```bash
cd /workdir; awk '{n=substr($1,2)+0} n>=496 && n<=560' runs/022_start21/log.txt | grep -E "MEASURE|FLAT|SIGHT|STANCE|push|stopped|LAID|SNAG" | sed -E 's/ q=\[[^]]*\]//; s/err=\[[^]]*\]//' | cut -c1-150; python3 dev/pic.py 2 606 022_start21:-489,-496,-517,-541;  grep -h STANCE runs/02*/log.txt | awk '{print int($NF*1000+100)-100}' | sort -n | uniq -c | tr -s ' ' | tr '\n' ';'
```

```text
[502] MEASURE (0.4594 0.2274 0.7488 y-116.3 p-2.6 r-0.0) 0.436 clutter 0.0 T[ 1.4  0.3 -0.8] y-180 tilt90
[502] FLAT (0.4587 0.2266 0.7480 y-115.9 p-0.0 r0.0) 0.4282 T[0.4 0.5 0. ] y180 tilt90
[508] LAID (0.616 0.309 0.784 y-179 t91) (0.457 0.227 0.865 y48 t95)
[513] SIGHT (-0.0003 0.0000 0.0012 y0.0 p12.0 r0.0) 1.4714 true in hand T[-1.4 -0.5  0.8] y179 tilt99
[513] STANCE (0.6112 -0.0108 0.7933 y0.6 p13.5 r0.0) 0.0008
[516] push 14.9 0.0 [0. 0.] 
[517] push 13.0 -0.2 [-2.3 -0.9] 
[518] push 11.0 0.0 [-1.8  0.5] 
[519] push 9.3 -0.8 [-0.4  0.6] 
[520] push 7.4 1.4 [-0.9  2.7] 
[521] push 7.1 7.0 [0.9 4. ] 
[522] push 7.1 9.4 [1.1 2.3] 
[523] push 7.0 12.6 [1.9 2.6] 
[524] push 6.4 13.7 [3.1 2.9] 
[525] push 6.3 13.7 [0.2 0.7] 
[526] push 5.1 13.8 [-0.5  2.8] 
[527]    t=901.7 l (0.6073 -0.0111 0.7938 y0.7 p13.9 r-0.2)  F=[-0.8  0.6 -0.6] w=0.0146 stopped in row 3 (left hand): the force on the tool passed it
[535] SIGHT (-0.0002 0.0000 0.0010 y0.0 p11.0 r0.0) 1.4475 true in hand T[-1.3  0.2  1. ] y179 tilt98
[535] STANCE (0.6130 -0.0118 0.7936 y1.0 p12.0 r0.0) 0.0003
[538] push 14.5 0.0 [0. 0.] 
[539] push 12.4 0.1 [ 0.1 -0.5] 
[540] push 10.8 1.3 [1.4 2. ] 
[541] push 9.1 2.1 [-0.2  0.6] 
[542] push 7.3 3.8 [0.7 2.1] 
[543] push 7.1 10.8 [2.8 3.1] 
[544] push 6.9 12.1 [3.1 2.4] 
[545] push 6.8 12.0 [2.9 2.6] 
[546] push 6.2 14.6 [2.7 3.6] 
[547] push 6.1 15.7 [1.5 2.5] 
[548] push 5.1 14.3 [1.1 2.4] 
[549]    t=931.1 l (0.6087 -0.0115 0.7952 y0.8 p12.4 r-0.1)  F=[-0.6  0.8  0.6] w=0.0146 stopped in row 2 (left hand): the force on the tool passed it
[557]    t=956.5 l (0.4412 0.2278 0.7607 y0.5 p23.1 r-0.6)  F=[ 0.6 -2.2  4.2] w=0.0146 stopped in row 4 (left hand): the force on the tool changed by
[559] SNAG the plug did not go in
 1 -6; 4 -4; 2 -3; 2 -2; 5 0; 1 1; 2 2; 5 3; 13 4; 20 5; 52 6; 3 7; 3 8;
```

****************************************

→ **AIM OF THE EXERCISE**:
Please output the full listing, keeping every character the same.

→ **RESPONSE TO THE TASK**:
```bash
cd /workdir; awk '{n=substr($1,2)+0} n>=496 && n<=560' runs/022_start21/log.txt | grep -E "MEASURE|FLAT|SIGHT|STANCE|push|stopped|LAID|SNAG" | sed -E 's/ q=\[[^]]*\]//; s/err=\[[^]]*\]//' | cut -c1-150; python3 dev/pic.py 2 606 022_start21:-489,-496,-517,-541;  grep -h STANCE runs/02*/log.txt | awk '{print int($NF*1000+100)-100}' | sort -n | uniq -c | tr -s ' ' | tr '\n' ';'
```

```text
[502] MEASURE (0.4594 0.2274 0.7488 y-116.3 p-2.6 r-0.0) 0.436 clutter 0.0 T[ 1.4  0.3 -0.8] y-180 tilt90
[502] FLAT (0.4587 0.2266 0.7480 y-115.9 p-0.0 r0.0) 0.4282 T[0.4 0.5 0. ] y180 tilt90
[508] LAID (0.616 0.309 0.784 y-179 t91) (0.457 0.227 0.865 y48 t95)
[513] SIGHT (-0.0003 0.0000 0.0012 y0.0 p12.0 r0.0) 1.4714 true in hand T[-1.4 -0.5  0.8] y179 tilt99
[513] STANCE (0.6112 -0.0108 0.7933 y0.6 p13.5 r0.0) 0.0008
[516] push 14.9 0.0 [0. 0.] 
[517] push 13.0 -0.2 [-2.3 -0.9] 
[518] push 11.0 0.0 [-1.8  0.5] 
[519] push 9.3 -0.8 [-0.4  0.6] 
[520] push 7.4 1.4 [-0.9  2.7] 
[521] push 7.1 7.0 [0.9 4. ] 
[522] push 7.1 9.4 [1.1 2.3] 
[523] push 7.0 12.6 [1.9 2.6] 
[524] push 6.4 13.7 [3.1 2.9] 
[525] push 6.3 13.7 [0.2 0.7] 
[526] push 5.1 13.8 [-0.5  2.8] 
[527]    t=901.7 l (0.6073 -0.0111 0.7938 y0.7 p13.9 r-0.2)  F=[-0.8  0.6 -0.6] w=0.0146 stopped in row 3 (left hand): the force on the tool passed it
[535] SIGHT (-0.0002 0.0000 0.0010 y0.0 p11.0 r0.0) 1.4475 true in hand T[-1.3  0.2  1. ] y179 tilt98
[535] STANCE (0.6130 -0.0118 0.7936 y1.0 p12.0 r0.0) 0.0003
[538] push 14.5 0.0 [0. 0.] 
[539] push 12.4 0.1 [ 0.1 -0.5] 
[540] push 10.8 1.3 [1.4 2. ] 
[541] push 9.1 2.1 [-0.2  0.6] 
[542] push 7.3 3.8 [0.7 2.1] 
[543] push 7.1 10.8 [2.8 3.1] 
[544] push 6.9 12.1 [3.1 2.4] 
[545] push 6.8 12.0 [2.9 2.6] 
[546] push 6.2 14.6 [2.7 3.6] 
[547] push 6.1 15.7 [1.5 2.5] 
[548] push 5.1 14.3 [1.1 2.4] 
[549]    t=931.1 l (0.6087 -0.0115 0.7952 y0.8 p12.4 r-0.1)  F=[-0.6  0.8  0.6] w=0.0146 stopped in row 2 (left hand): the force on the tool passed it
[557]    t=956.5 l (0.4412 0.2278 0.7607 y0.5 p23.1 r-0.6)  F=[ 0.6 -2.2  4.2] w=0.0146 stopped in row 4 (left hand): the force on the tool changed by
[559] SNAG the plug did not go in
 1 -6; 4 -4; 2 -3; 2 -2; 5 0; 1 1; 2 2; 5 3; 13 4; 20 5; 52 6; 3 7; 3 8;
```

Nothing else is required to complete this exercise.